Someone in my family:  “I lost 3 pounds…but it’s probably just water weight.”  A few hours later, “I exercised 40 minutes but it wasn’t very good as I was trying to do 45.”

Me:  “Mother!  If I lost 3 pounds would you bash me and tell me it’s just “water weight?”  Or if I exercised 40 minutes would you tell me that I was a failure because I didn’t do 45?”

Person in my family:  “No!  Absolutely not.  I would never say that to you!”

Me:  “Well then?!”

Oftentimes we treat others nicer than we treat ourselves.
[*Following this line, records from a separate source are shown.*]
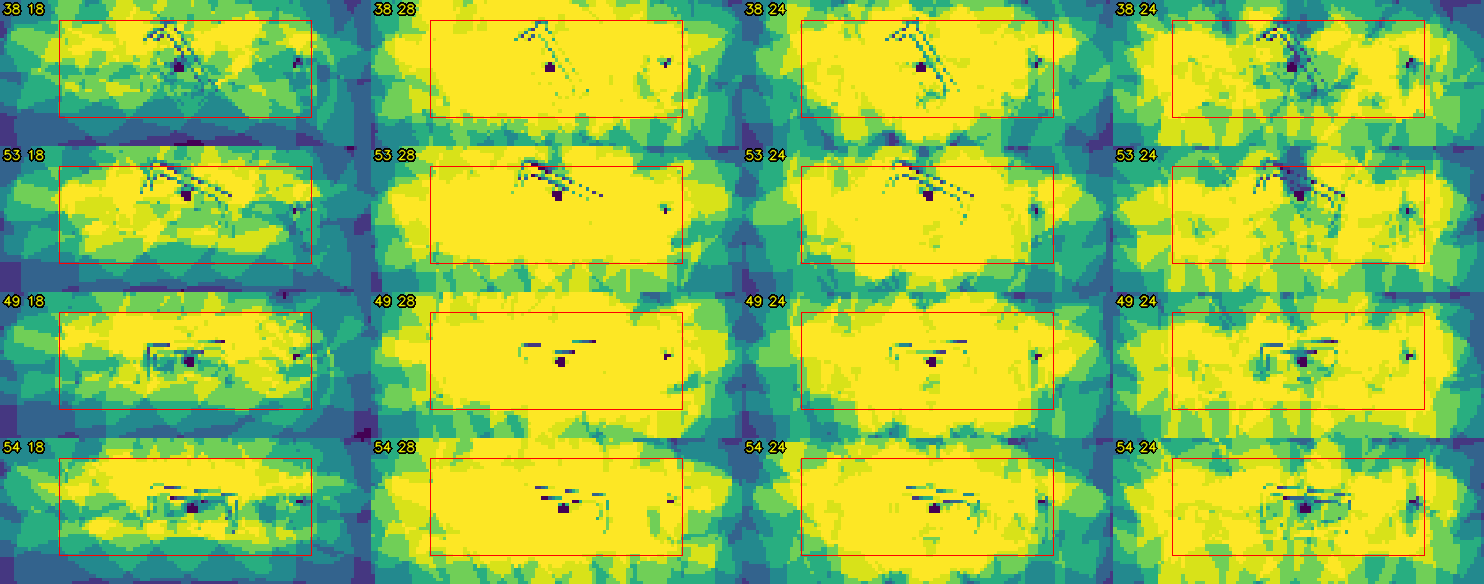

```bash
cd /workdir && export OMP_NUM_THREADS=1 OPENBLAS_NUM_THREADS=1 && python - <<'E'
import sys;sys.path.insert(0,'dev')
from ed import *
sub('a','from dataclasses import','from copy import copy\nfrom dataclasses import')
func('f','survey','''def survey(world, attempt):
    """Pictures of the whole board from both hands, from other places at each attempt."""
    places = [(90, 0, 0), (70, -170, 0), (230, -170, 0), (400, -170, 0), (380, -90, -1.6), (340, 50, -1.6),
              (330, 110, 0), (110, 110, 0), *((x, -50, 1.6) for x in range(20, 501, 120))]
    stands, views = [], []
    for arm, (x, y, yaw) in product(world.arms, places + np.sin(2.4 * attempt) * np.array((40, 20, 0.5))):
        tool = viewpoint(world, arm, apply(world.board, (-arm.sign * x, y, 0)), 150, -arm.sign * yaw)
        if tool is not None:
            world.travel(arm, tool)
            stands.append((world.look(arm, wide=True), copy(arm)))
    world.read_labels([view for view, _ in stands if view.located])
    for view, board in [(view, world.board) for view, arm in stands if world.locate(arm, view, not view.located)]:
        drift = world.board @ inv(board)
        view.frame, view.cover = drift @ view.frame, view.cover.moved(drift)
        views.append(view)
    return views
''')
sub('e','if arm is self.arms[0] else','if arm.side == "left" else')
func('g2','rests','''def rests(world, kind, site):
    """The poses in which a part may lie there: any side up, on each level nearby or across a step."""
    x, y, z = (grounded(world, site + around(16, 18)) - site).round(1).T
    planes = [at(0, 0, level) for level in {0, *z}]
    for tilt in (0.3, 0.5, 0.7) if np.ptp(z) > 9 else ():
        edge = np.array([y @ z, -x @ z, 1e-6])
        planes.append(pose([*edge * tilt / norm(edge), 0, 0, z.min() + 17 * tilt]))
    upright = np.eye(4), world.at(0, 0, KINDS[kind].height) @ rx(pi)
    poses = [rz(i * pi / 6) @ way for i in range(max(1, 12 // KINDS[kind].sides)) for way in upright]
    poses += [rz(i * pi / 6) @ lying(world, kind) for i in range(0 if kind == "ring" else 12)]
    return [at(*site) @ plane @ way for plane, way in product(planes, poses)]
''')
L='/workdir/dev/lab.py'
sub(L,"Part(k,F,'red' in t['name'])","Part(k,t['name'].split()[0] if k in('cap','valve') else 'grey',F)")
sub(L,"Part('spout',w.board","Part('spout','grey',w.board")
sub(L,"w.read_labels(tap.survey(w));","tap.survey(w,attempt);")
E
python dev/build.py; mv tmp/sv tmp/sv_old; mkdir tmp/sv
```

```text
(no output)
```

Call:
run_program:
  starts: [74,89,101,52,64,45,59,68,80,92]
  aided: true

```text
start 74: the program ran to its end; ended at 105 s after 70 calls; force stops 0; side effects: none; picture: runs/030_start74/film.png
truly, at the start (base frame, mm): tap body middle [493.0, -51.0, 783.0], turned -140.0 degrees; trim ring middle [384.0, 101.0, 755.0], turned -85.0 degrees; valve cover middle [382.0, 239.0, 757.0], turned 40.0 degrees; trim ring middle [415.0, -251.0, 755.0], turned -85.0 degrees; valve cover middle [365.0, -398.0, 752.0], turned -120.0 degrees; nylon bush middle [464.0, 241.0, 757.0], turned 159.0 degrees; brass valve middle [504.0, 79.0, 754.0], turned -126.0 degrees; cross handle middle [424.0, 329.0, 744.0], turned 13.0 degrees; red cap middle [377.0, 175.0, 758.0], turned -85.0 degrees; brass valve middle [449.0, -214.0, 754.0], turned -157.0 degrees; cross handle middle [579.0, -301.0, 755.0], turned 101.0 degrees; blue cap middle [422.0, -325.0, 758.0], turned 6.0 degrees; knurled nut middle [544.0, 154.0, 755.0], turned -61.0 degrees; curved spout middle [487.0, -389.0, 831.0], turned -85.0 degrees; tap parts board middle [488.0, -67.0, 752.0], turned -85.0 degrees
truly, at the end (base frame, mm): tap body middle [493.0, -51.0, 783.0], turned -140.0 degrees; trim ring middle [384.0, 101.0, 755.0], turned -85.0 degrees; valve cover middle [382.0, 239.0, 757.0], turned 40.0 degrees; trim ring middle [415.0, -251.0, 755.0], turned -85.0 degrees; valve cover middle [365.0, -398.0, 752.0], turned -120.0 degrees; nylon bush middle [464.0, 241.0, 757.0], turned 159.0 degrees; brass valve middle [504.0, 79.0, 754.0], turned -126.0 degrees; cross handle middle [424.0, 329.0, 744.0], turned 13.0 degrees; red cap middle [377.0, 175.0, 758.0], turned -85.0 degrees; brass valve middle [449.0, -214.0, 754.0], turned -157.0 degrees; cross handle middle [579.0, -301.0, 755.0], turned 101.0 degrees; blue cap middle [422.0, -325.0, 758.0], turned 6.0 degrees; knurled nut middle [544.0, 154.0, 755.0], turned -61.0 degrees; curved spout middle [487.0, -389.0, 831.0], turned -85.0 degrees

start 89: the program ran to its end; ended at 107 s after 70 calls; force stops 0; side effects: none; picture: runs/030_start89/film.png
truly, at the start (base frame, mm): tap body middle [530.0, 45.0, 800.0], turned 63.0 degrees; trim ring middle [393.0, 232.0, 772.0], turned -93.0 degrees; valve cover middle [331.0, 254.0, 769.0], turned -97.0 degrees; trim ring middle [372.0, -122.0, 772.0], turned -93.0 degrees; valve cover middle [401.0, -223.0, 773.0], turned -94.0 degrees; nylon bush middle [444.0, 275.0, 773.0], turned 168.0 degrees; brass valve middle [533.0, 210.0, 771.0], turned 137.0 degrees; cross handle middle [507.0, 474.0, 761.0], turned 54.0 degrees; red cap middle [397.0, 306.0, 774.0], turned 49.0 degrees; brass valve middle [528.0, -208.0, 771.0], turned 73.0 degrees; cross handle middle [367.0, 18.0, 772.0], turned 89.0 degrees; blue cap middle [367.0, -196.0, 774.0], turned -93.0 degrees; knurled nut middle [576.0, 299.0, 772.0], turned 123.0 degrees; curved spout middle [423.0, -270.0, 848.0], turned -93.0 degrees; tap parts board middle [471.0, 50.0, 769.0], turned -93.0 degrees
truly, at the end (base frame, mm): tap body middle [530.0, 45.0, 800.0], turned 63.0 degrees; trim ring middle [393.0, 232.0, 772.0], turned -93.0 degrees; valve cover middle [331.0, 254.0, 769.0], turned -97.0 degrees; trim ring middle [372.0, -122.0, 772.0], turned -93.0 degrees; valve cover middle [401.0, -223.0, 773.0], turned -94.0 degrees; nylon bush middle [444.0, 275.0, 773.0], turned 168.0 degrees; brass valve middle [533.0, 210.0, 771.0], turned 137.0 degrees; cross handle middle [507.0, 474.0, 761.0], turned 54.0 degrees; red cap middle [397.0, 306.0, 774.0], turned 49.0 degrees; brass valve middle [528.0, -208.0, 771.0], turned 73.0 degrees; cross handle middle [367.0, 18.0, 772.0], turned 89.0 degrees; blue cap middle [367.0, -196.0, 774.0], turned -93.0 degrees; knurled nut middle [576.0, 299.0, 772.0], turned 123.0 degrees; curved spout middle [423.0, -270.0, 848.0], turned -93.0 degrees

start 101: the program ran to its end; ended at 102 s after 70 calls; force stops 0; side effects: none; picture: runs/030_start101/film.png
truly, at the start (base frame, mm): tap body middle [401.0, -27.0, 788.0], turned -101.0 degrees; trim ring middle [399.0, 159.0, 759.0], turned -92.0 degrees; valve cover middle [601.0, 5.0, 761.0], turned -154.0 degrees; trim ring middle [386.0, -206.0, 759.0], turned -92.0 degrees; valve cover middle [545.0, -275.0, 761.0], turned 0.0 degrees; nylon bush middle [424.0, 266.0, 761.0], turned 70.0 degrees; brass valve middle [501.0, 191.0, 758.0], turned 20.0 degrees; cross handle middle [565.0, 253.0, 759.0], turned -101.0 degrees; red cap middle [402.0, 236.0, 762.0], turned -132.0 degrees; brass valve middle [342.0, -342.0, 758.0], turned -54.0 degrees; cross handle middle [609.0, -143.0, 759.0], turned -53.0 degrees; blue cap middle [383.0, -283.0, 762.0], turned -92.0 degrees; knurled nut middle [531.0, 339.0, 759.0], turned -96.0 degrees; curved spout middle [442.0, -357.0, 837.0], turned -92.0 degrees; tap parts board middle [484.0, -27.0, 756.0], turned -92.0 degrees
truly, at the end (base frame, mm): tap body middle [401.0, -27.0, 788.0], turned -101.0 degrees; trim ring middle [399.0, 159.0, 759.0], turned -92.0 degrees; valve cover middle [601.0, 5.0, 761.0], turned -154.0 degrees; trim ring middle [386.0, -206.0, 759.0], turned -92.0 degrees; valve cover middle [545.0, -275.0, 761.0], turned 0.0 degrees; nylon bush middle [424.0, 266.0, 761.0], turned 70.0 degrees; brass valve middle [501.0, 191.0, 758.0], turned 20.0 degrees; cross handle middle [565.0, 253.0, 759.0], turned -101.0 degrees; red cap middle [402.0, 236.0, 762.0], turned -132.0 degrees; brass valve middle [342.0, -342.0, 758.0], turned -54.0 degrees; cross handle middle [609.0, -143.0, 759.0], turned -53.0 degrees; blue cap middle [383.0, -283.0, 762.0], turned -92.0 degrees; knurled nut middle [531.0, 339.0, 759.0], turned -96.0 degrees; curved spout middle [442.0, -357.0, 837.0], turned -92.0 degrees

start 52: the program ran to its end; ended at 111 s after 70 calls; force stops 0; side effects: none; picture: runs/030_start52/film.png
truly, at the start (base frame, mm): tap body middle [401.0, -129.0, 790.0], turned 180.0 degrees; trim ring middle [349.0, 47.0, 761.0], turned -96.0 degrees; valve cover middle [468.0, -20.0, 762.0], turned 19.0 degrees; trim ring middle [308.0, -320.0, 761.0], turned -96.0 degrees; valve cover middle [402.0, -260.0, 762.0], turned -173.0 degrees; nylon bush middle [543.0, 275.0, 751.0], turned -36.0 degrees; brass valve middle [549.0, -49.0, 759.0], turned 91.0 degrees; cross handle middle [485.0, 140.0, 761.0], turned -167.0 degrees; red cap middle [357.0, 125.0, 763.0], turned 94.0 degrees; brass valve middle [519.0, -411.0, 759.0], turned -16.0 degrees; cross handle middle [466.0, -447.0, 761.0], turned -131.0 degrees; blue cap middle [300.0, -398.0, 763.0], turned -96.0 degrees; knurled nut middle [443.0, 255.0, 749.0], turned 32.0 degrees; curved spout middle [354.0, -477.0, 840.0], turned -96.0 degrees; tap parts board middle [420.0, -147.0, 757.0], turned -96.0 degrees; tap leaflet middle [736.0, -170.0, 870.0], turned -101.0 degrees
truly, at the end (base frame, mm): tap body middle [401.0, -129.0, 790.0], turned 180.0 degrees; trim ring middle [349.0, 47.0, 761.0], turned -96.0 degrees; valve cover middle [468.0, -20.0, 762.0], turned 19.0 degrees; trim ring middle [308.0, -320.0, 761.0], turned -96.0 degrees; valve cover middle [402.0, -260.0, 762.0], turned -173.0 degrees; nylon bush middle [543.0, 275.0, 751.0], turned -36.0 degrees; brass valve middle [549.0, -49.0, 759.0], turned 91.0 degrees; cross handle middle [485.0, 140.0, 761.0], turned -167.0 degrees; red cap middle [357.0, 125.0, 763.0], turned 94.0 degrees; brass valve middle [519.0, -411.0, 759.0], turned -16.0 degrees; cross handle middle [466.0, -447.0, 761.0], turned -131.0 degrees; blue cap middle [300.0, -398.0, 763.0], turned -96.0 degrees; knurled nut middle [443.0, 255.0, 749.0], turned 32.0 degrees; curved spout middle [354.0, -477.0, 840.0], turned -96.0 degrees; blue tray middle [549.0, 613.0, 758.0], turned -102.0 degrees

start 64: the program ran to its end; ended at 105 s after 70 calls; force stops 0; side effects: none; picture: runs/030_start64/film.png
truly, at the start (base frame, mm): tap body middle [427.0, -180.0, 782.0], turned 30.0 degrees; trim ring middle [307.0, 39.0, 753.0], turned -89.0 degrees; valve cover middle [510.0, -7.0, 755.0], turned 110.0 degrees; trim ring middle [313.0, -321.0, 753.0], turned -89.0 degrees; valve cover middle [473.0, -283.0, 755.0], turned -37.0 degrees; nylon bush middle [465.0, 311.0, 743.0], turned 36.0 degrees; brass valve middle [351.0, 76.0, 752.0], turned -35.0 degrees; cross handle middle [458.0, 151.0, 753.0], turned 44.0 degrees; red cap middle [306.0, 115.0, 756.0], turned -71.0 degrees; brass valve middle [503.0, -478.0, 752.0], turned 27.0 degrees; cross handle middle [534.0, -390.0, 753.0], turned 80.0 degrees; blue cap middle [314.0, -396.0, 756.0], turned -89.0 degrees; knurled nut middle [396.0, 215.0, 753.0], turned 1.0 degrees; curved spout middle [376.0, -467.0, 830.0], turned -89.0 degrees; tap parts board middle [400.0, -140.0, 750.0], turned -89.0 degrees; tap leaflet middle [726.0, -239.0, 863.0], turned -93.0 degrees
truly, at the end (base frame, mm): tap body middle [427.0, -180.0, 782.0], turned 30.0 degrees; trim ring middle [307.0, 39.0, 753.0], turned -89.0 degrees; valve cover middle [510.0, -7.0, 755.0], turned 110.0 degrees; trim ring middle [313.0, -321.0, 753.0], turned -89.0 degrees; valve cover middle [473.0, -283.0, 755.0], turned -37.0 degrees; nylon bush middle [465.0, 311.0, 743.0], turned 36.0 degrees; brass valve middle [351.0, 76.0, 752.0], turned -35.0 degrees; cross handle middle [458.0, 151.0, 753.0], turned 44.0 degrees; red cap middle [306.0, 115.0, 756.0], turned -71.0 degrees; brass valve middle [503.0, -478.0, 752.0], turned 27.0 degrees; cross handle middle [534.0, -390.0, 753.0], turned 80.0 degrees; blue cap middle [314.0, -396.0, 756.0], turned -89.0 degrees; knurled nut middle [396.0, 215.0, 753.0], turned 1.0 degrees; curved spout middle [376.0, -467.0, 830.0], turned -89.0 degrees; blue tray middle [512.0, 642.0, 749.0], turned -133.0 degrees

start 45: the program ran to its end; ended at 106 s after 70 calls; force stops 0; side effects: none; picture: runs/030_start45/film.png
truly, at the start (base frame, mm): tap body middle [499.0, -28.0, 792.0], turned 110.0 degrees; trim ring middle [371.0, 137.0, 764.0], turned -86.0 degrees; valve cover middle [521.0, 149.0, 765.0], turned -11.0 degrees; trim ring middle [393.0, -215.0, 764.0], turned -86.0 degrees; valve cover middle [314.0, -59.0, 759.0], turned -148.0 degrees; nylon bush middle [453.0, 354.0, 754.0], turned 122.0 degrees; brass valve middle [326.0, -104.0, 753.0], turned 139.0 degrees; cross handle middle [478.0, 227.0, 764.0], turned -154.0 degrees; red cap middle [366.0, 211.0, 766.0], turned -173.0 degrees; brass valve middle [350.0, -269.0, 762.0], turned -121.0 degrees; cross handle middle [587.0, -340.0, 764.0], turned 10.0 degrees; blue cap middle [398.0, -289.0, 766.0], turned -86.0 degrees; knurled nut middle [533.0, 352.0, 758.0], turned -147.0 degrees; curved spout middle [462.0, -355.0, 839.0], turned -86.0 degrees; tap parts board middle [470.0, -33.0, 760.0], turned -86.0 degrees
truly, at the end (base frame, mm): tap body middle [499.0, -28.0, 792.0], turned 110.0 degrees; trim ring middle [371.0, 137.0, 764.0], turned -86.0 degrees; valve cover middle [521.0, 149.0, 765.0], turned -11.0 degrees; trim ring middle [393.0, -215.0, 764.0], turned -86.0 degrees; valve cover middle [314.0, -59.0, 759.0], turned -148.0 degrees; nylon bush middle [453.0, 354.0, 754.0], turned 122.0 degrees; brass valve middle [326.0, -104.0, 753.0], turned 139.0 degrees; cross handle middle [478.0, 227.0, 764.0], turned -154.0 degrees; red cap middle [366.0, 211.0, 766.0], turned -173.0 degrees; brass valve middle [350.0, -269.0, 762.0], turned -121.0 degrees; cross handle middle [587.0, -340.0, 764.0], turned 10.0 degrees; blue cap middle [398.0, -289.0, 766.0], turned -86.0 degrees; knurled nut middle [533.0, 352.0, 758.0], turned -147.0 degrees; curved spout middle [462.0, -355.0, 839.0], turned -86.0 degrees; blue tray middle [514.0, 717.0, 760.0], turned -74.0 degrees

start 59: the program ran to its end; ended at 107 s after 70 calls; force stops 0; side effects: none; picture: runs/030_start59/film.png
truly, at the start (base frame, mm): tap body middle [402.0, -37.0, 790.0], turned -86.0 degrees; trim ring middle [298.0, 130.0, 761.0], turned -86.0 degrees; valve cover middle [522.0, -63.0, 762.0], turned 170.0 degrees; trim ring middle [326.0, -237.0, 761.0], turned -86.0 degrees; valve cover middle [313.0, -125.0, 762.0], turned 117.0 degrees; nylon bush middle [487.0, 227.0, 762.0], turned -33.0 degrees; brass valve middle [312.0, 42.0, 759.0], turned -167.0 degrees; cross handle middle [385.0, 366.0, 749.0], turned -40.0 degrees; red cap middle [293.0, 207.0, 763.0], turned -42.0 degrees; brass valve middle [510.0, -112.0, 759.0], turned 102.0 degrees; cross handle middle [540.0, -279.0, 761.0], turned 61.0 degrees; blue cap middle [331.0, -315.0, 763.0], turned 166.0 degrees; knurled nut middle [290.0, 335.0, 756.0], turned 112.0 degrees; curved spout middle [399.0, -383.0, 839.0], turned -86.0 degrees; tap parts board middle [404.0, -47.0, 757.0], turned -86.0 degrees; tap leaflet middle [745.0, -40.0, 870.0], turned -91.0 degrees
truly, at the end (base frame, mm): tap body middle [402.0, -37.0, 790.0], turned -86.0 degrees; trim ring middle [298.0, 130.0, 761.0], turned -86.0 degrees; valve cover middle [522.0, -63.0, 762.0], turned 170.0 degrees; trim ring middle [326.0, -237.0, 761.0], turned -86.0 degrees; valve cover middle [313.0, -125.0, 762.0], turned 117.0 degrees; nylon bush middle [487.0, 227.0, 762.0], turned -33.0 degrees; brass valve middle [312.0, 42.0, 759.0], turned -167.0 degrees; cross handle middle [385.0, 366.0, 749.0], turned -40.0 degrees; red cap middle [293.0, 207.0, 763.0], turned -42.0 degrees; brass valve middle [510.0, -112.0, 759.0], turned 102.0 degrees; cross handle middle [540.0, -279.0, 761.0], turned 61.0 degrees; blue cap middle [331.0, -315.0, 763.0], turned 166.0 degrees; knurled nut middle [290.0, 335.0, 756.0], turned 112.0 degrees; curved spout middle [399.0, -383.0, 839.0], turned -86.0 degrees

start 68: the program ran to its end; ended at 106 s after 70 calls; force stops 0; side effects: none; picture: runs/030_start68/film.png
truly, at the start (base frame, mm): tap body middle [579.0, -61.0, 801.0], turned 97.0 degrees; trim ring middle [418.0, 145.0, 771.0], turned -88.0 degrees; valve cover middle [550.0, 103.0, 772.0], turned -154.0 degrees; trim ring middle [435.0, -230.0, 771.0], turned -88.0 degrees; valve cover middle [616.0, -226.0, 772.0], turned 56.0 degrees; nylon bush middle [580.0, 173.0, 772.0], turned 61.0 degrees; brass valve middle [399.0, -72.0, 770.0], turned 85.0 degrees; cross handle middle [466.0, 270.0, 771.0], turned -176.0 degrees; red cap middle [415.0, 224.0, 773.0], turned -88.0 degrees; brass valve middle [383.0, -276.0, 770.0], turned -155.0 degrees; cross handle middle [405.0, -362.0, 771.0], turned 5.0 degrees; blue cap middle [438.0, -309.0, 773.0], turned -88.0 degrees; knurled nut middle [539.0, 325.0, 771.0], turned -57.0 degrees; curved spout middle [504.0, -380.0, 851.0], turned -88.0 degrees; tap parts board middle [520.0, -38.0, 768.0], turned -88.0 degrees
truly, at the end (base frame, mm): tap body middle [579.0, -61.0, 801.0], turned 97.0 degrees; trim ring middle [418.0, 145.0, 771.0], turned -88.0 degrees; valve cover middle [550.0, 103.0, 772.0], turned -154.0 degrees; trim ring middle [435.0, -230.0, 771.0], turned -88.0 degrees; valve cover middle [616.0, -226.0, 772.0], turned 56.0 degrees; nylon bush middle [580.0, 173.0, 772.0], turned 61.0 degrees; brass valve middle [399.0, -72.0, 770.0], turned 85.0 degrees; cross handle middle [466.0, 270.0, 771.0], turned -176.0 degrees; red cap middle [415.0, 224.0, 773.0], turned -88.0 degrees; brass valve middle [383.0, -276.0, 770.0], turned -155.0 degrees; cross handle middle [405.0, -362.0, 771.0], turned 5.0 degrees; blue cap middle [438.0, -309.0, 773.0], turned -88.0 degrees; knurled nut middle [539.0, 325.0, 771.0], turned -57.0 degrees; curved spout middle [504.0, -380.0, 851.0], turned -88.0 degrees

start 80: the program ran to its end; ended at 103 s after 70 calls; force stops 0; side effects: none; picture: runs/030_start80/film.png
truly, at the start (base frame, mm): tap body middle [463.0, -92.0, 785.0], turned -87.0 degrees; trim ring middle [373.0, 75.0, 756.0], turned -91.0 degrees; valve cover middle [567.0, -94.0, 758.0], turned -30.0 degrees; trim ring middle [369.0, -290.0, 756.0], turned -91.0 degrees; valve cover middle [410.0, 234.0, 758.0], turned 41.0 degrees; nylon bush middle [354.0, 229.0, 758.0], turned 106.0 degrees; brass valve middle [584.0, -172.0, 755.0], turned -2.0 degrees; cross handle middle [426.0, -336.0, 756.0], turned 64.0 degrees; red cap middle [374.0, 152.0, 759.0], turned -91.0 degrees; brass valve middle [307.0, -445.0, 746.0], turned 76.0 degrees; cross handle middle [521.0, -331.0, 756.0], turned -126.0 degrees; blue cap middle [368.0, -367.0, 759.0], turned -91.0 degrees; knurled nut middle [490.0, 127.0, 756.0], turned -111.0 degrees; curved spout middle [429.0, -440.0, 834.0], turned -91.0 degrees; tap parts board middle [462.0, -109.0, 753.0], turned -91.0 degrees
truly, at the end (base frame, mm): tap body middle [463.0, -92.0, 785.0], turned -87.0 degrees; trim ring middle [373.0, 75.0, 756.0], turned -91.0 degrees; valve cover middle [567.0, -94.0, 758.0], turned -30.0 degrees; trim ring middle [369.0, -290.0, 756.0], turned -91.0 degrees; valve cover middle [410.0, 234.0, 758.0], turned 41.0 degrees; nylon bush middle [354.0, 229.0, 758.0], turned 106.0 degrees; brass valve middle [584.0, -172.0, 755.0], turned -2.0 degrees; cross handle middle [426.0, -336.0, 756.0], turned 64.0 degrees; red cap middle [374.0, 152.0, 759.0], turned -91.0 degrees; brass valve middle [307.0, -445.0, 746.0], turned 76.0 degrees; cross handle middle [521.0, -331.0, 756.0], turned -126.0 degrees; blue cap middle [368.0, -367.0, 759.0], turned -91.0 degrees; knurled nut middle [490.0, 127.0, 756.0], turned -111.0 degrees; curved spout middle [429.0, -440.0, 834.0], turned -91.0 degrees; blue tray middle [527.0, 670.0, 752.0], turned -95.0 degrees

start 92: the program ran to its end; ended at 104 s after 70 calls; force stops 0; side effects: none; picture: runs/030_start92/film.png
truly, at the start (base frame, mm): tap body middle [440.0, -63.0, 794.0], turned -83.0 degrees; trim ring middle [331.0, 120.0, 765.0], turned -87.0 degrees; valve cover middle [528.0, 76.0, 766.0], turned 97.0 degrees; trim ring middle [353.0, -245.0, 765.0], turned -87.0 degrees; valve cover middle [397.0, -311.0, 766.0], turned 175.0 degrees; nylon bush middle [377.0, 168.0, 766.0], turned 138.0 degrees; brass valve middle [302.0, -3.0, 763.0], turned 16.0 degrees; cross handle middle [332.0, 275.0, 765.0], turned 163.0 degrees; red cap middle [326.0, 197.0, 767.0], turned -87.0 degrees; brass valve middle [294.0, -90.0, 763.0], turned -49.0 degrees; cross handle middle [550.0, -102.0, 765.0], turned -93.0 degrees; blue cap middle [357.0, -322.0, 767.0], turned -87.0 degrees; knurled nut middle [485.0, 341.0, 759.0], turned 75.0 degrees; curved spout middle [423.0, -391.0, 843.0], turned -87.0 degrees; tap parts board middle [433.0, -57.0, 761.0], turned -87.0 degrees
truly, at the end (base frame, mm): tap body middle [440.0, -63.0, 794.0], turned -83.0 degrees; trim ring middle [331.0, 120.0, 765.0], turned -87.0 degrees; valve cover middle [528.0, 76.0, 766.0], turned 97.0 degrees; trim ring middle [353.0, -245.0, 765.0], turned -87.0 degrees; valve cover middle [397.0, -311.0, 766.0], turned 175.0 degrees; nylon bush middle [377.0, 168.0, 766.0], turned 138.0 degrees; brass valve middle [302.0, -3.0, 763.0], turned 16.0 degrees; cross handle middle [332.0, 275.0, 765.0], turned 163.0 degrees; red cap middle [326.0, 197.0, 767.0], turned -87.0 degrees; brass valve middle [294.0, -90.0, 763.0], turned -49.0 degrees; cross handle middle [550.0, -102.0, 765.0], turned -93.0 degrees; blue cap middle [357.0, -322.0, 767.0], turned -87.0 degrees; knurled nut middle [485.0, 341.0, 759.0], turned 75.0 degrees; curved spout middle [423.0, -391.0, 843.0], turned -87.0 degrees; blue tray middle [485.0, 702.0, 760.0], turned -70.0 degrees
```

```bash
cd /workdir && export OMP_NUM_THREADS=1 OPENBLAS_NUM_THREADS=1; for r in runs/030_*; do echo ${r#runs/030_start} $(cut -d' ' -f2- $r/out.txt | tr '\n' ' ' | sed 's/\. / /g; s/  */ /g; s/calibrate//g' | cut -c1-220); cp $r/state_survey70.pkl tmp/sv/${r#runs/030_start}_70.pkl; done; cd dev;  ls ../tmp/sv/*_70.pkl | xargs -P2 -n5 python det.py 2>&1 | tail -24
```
I say to myself, “I feel so frustrated that people don’t listen.”  Or I look in the mirror and say “I need to lose a few pounds but it’s so hard.  I try and it comes right back.”  Then I go to work and think “Why do others have the life they wanted yet as hard as I try and go for it, I have very little of what I have dreamed about.”

Yet would I tell someone else I loved the same thing the same way?

“People don’t listen to you so it’s probably not worth trying very hard.”
“You put a lot of effort in for not much result so maybe it’s best not to work so hard.”
“You really need to lose a few pounds but it’s hard and it will probably just come right back.”  “Everyone else will get their dreams fulfilled but you’ll probably be left out and a leftover.”

Would I say this to others?  As a Christian, I wouldn’t ever say those things to someone!  (At least I hope I wouldn’t.)   But it’s what we tell ourselves.

What happens though is that thoughts become seeds.    

If I plant an avocado seed, why do I get so frustrated when it doesn’t produce peaches?  I just want peaches!   I plant the thing again and again it doesn’t produce any peaches!  The blasted thing keeps making avocados!  Every.  Single.  Time.
That is until I put the seed in the ground corresponding to the fruit I want.   So yesterday I went walking.  I said out loud to myself, “I don’t eat junk, I eat LIFE.”  “I am self-controlled because that’s what God gives his children.”  “I’m a skinny person and I exercise and eat well, where I’m at now is a facade for who I really am.”  “God has a hope and a future and good plans for me.”
This isn’t a ‘name it, claim it’ practice.  This is believing the truth of His Word and speaking it over my life.
So last night I was hungry and I knew there was this in the house:  A Snicker’s Bar.

It usually takes about 2 seconds worth of justification before a large number of those are in my mouth and tummy.  And surprisingly, with no effort or will power on my own, the part of my mind that had been told “I don’t eat junk, I eat life!”  began to war with the part that says “Yum!  Dig in!”  And well, without hardly even trying, I finally got to eat some of those peaches.